オペラ、コンサートを中心に、日々の感想を記します。

METライブビューイング「マルコムX」

2024年01月23日 | 音楽
 METライブビューイングでアンソニー・デイヴィス(1951‐)のオペラ「マルコムX」(現題は「X:The life and Times of Malcolm X」)を観た。アメリカの黒人解放運動の指導者のひとりマルコムX(1925‐1965)の生涯を描いたオペラだ。

 全3幕、上演時間約3時間の堂々たるオペラだ。第1幕はマルコムXの父親が交通事故で亡くなった(白人のレイシストに殺害された可能性がある)1931年から、従姉に引き取られてボストンで青年時代を送る1940年代までを描く。第2幕はマルコムXがイスラム教の団体「ネイション・オブ・イスラム」の伝道者として活躍する1950年代から1960年代初頭までを描く。第3幕はマルコムXが「ネイション・オブ・イスラム」から離れてメッカに巡礼に赴き、人種に関係なくイスラム教のもとですべての人々が平和に生きる世界観に到達した直後の1965年に暗殺されるまでを描く。

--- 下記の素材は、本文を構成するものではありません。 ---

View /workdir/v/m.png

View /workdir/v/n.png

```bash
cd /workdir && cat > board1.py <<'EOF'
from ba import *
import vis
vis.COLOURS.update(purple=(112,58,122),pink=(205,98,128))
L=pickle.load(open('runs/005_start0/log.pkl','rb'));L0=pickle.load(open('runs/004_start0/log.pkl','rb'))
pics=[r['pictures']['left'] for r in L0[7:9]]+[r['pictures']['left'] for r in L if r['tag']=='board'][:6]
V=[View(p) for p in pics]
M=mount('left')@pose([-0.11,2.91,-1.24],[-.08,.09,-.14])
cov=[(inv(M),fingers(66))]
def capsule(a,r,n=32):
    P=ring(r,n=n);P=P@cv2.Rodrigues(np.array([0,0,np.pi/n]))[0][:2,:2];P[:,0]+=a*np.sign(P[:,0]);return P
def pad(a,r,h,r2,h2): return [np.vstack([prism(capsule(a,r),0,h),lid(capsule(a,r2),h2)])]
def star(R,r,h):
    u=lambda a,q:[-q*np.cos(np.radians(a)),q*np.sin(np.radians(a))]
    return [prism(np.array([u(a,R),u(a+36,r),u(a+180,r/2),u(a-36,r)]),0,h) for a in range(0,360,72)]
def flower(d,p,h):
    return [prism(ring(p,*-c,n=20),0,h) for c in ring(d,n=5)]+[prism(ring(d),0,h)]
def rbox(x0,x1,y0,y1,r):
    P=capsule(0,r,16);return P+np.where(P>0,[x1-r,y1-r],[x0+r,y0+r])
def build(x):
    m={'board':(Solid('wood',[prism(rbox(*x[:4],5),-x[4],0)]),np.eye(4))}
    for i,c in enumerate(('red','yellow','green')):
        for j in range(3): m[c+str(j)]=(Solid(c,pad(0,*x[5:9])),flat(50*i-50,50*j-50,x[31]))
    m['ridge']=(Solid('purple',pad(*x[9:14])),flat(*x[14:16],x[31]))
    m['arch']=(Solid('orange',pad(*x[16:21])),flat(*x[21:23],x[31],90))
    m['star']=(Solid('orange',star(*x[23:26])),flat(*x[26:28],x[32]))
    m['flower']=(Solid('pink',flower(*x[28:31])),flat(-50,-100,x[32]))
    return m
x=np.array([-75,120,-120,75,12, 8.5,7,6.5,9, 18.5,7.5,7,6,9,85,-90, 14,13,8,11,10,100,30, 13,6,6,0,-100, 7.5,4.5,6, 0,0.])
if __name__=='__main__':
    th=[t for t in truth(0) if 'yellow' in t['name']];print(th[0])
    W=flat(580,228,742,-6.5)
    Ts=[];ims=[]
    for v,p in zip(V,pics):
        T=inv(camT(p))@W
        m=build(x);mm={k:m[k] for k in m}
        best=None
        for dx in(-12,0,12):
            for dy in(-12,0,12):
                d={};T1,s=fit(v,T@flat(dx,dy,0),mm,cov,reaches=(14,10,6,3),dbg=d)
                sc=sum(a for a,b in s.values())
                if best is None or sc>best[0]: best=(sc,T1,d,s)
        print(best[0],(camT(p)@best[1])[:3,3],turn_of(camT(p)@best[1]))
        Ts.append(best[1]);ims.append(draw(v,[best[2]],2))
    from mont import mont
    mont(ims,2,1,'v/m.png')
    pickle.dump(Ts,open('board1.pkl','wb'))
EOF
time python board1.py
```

 アンソニー・デイヴィスの音楽が特徴的だ。小刻みなリズムが執拗に続き、そのリズムに乗って、たゆたうような旋律が歌われる。ミニマル・ミュージックからの影響が感じられる。一方、音響は透明だ。倍音が計算されているのかもしれない。オーケストラにはジャズ・コンボが加わる。ジャズ・コンボは1940年代のジャズ(第1幕)と1950年代のジャズ(第2幕)を再現する。本作品はジャズの変遷をたどるオペラでもある。

 本作品は1986年にニューヨーク・シティ・オペラで初演された(1985年にフィラデルフィアで初演された作品の改訂版だ)。その(黒人解放運動を扱う)作品をオペラの殿堂のメトロポリタン歌劇場(MET)で上演することは、どんなに勇気あることだろう。ジョージ・フロイドの死に端を発するBLM運動(ブラック・ライブズ・マター)と関係があるのかどうか。それともMETでの上演の準備中にBLM運動が起きたのか。

 アメリカは自由と民主主義を標榜するが、それは白人の自己認識に過ぎず、黒人には迫害と専制主義の国かもしれない。黒人の置かれた状況を直視し、その不当性からの解放を訴えたのがマルコムXだ。本作品の第1幕の最後にマルコムXが怒りをこめて歌うアリアのときに、演出のロバート・オハラは客席を明るくした。マルコムXの訴えが客席にいる人々に向けられていることを意識させるかのようだ。

 マルコムXを歌ったのはウィル・リバーマン。張りのあるバリトンの声だ。子悪党のストリートと「ネイション・オブ・イスラム」のイライジャの2役を歌ったのはビクター・ライアン・ロバートソン。高度なキャラクター・テノールだ。マルコムXの母親ルイーズと妻ベティの2役を歌ったのはリア・ホーキンズ。若々しい声だ。指揮のカジム・アブドラはドイツのアーヘン歌劇場の音楽監督を務めた人だ。